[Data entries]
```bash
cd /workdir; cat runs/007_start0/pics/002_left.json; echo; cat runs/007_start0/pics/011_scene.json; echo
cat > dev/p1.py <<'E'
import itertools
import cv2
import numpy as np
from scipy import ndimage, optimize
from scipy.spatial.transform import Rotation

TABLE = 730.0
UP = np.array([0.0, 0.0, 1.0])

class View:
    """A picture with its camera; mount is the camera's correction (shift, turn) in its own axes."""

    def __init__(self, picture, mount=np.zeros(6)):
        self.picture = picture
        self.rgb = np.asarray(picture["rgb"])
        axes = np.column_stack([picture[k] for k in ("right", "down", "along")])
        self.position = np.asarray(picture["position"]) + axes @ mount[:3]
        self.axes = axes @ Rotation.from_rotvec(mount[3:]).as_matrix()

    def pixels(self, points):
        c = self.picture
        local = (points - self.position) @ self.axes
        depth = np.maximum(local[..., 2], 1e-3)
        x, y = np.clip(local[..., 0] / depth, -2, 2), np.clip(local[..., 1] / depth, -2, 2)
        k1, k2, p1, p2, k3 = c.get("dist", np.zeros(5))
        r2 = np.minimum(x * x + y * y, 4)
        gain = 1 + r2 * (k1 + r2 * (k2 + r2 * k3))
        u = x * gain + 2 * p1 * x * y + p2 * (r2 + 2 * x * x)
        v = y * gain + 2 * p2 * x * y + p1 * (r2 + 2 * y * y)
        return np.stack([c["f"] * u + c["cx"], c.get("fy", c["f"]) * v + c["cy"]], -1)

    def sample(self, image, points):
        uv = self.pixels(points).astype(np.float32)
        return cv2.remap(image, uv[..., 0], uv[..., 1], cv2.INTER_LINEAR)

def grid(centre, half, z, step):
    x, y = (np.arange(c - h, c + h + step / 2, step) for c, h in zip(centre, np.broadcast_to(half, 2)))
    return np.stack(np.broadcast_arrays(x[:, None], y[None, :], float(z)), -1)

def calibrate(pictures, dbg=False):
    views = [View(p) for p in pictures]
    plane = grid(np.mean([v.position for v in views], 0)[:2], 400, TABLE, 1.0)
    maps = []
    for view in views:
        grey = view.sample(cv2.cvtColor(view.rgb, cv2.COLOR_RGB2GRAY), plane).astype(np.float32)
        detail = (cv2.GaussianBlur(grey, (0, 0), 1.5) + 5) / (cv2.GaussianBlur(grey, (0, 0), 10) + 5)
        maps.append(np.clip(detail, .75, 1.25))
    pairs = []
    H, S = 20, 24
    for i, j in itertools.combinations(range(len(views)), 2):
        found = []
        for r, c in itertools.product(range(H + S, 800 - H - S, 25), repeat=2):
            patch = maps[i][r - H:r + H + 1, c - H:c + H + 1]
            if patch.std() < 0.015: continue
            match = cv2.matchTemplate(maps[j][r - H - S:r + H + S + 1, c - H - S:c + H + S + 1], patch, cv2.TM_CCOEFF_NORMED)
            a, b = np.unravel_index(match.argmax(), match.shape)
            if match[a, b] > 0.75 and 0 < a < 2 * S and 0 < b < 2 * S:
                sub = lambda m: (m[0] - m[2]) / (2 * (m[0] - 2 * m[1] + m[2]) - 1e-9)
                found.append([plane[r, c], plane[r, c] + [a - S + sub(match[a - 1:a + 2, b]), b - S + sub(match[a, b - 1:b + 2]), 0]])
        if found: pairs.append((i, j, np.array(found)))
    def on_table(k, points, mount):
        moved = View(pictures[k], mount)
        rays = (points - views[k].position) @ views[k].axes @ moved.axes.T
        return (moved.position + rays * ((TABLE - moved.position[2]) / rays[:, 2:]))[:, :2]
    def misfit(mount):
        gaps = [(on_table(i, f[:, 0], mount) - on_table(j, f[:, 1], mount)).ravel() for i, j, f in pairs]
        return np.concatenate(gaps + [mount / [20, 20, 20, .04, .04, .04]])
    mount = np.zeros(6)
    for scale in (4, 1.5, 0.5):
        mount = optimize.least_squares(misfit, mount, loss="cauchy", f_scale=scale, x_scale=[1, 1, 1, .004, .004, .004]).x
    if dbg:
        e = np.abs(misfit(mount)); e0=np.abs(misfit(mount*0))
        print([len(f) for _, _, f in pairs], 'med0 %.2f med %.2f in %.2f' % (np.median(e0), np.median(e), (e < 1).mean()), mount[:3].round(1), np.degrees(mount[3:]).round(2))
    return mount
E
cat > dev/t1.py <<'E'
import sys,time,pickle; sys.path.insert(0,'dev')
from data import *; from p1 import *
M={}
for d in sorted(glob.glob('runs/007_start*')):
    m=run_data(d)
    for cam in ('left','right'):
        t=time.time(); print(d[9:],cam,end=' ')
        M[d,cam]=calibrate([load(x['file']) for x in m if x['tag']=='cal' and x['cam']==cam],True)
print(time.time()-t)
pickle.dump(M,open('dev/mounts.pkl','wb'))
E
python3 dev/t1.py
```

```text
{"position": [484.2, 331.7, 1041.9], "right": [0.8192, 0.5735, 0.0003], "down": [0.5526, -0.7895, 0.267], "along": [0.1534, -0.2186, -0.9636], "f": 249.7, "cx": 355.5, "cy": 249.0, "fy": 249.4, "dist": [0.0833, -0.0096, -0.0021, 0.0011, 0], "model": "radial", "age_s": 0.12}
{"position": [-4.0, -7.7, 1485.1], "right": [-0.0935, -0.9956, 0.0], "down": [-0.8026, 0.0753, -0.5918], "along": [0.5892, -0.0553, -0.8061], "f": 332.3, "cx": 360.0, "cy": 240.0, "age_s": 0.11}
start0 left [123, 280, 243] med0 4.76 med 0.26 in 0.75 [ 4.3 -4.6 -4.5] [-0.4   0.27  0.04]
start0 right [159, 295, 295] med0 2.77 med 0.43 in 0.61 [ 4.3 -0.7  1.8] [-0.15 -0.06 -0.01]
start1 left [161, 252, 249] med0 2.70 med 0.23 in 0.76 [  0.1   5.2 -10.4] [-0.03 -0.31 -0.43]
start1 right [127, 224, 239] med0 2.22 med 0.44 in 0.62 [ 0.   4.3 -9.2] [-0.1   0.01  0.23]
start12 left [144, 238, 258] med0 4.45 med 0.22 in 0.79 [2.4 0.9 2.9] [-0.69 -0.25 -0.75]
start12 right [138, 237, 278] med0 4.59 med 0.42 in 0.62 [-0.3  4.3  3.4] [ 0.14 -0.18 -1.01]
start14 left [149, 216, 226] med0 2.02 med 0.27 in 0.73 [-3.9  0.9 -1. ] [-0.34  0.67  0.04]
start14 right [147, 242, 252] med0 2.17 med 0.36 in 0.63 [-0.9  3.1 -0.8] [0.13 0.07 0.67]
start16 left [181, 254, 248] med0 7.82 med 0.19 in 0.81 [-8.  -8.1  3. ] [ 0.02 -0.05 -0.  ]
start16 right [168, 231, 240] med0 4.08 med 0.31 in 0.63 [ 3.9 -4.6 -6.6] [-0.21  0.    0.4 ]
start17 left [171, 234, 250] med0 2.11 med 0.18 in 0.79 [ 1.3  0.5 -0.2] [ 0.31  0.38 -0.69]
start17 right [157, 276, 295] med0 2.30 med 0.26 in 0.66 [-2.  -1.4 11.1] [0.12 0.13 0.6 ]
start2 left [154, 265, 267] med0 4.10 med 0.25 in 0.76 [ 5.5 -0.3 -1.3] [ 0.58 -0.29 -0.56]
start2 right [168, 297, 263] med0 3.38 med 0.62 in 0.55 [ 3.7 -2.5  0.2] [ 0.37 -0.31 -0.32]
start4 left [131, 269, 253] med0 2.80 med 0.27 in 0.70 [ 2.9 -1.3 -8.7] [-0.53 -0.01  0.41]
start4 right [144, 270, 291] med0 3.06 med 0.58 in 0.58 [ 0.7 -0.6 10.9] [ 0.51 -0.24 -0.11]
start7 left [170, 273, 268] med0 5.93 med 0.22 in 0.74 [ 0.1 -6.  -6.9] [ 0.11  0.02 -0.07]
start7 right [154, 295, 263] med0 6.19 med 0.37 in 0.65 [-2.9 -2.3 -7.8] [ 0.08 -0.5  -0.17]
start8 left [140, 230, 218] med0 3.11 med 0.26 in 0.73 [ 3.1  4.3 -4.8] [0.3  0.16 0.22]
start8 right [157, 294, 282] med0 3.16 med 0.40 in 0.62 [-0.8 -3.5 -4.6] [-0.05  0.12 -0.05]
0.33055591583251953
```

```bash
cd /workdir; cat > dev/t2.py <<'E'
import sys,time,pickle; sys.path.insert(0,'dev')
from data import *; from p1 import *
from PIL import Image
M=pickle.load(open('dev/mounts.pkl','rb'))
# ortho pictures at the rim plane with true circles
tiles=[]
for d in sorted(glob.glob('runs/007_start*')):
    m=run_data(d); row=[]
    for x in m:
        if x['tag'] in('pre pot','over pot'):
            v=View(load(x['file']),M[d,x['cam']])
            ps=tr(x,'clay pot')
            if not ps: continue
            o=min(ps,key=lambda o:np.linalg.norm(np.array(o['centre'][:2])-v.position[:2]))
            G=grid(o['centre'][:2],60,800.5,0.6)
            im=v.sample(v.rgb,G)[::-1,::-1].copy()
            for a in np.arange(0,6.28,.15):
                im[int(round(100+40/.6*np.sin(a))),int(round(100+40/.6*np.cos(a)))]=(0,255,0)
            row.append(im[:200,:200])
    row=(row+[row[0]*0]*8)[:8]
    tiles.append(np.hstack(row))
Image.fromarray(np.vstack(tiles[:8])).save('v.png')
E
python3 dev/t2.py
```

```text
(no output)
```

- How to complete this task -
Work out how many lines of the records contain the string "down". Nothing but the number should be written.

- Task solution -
3